Dow Jones Newswires
October 6, 2003
Electricite de France (F.EDF) may have backtracked from its earlier decision to exit the Nam Theun hydropower project in Laos, but now it seems there will be problems in lining up a buyer for the electricity it produces.
Singapore– The Electricity Generating Authority of Thailand Monday said it will exclude power produced from the planned project from its power development plan. Under the power development plan, EGAT was to buy at least 920 megawatts from the 1,070-MW hydropower project.
“We told them that without confirmation of the (start) day of commercial operations, we have to bring them out from the long-term plan because we have to know what is the exact (start) day,” said EGAT Governor Sittiporn Ratanopas.
An exclusion from the power development plan will mean the Nam Theun consortium will have to renegotiate the details of EGAT’s term power purchases. Additionally, the previous initial agreement on the price and amount of power to be purchased by EGAT won’t be valid.

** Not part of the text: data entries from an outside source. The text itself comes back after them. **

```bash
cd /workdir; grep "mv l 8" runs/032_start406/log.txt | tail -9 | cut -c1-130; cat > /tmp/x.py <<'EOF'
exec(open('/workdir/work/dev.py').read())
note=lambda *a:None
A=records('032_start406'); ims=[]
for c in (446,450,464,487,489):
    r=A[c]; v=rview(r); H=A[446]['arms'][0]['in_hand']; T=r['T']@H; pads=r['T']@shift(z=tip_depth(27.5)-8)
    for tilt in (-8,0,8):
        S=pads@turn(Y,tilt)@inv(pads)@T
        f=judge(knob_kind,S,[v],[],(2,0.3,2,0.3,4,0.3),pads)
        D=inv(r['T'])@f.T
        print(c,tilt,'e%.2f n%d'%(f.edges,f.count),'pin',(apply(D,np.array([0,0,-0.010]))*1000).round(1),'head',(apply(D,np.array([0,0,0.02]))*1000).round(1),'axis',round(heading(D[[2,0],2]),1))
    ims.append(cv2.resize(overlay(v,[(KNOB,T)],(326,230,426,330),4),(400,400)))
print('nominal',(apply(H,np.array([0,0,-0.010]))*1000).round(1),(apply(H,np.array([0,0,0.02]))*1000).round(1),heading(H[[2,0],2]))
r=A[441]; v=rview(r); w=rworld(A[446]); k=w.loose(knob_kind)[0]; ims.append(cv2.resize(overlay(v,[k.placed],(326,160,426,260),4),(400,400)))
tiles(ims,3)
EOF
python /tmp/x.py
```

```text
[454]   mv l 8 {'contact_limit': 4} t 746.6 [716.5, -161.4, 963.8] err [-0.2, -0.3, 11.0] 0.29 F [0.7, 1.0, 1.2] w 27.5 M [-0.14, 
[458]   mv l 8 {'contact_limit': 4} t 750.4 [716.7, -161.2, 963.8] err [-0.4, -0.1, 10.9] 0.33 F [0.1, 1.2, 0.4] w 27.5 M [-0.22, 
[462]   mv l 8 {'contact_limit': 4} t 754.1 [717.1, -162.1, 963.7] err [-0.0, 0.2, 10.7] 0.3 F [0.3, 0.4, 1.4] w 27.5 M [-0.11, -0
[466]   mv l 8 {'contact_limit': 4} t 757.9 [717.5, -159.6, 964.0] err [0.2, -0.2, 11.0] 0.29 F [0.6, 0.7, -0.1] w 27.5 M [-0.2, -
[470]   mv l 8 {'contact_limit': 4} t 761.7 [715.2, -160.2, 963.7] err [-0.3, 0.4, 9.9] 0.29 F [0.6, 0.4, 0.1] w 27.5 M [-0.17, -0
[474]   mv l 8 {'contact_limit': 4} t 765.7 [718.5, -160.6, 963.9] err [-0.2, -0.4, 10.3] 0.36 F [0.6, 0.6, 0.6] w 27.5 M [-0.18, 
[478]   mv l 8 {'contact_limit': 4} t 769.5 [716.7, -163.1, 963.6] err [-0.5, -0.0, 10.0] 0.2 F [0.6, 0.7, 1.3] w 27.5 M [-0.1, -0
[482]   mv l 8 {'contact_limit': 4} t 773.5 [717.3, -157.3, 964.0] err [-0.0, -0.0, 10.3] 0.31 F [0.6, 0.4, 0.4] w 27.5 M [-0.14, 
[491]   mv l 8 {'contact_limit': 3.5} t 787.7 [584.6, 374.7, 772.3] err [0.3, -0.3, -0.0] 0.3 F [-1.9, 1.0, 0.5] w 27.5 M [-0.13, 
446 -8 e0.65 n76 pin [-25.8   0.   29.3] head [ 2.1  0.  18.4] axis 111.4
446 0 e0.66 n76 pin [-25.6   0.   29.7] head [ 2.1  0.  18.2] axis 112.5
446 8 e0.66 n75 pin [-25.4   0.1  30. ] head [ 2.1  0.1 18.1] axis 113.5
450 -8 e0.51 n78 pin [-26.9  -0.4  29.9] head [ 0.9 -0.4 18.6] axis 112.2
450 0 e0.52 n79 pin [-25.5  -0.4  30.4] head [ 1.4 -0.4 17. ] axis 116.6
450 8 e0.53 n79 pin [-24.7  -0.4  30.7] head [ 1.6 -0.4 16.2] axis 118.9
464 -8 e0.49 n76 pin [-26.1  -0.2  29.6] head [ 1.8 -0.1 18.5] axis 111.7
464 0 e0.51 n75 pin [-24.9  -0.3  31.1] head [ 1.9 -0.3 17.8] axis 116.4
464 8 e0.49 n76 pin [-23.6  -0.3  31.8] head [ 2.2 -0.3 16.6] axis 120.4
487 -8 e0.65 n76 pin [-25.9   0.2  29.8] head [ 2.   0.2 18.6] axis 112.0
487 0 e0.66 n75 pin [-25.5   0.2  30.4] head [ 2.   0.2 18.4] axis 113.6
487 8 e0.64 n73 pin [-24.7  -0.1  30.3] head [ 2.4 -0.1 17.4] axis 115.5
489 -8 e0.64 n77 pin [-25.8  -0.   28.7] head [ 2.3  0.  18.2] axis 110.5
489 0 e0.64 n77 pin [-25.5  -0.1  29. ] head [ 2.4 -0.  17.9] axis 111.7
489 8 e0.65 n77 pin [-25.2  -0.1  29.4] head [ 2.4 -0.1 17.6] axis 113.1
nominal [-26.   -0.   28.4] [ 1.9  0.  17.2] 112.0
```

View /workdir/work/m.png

EdF threw the status of the project in doubt when it announced in July it would be pulling out of the project following pressure from the French government. EdF is the main stakeholder in the Nam Theun project, with a 35% interest.
EGAT then set an end-September deadline for a time frame for the project, or it would drop plans to buy electricity on earlier agreed terms.
The power purchase agreement, which was to have been signed on the day EdF said it would exit the project in July, would have committed EGAT to buying at least 920 megawatts of the 995 MW Laos hopes to export to Thailand at 1.64 baht ($1=THB39.53) a kilowatt-hour starting in 2009 for 25 years.
Last week, EdF said it will recommit to the US$1.2 billion hydropower project. EdF Chairman Francois Roussely said at an earnings conference that the French government had reconsidered its position and could give EdF a green light in the coming days to participate in the Nam Theun dam.
However, EGAT still hasn’t received confirmation on the status of the project. “There has been no official confirmation from EdF to EGAT yet,” Sittiporn said. EGAT is currently reviewing its power development plan, Sittiporn added. “We have started to proceed to review the new long-term plan, and we need one month’s time to review our plan according to the new demand,” he said.
New power supply sources to replace the power that would have been supplied by the Nam Theun project will be considered, said Sittiporn.
“We still have six years’ time from now to look (for power),” he said, adding that gas-fired power generation will remain the first option, as it will not take more than five years for a gas-fired project to come onstream.
Separately, Sittiporn said EGAT received a good response to its first road show in the U.S. The “no-deal” roadshow was held Sept. 29 to Oct.
1 to promote EGAT’s planned initial share offering. “We had a very good response from the one-on-one meetings we held,” he said, adding that EGAT held about 10 such meetings with potential investors.
EGAT remains on track to be corporatized as a company by the end of this year, with a listing on the Stock Exchange of Thailand planned three months after, or by March 2004, he said.
Sittiporn declined to elaborate on details of the planned share offering. However, he said earlier that EGAT is likely to offer up to a 30% stake for its IPO, which is expected to raise around THB60 billion.
“That is the expectation from the (IPO) advisers. We have no concrete number yet, and we have to be corporatized first,” he said. EGAT produces about 50% of the electricity consumed in Thailand, with the remaining electricity sourced through small and independent power producers or purchased from Laos and Malaysia. In August, Thailand’s
peak demand stood at 17,205.20 MW, while installed capacity stood at 25,646.99 MW.
About 70% of Thailand’s electricity generation is by gas-fired power at present. Given rising electricity demand, this figure is slated to fall to around 47% by 2020 if the current capacity of gas-fired generation remains unchanged, Sittiporn said.
By 2020, another 30% of generating capacity will be added either through gas-fired or coal-fired power generation, but the ratio will be decided later, depending on which is the cheaper source of generation, he said.
Hydropower generation will fall to 5% by 2020 from 9% at present, while generation by renewable sources will remain unchanged at 6%. Coal-fired generation accounts for 15% at present, and will fall to 12% by 2020 if the current capacity remains unchanged, he said.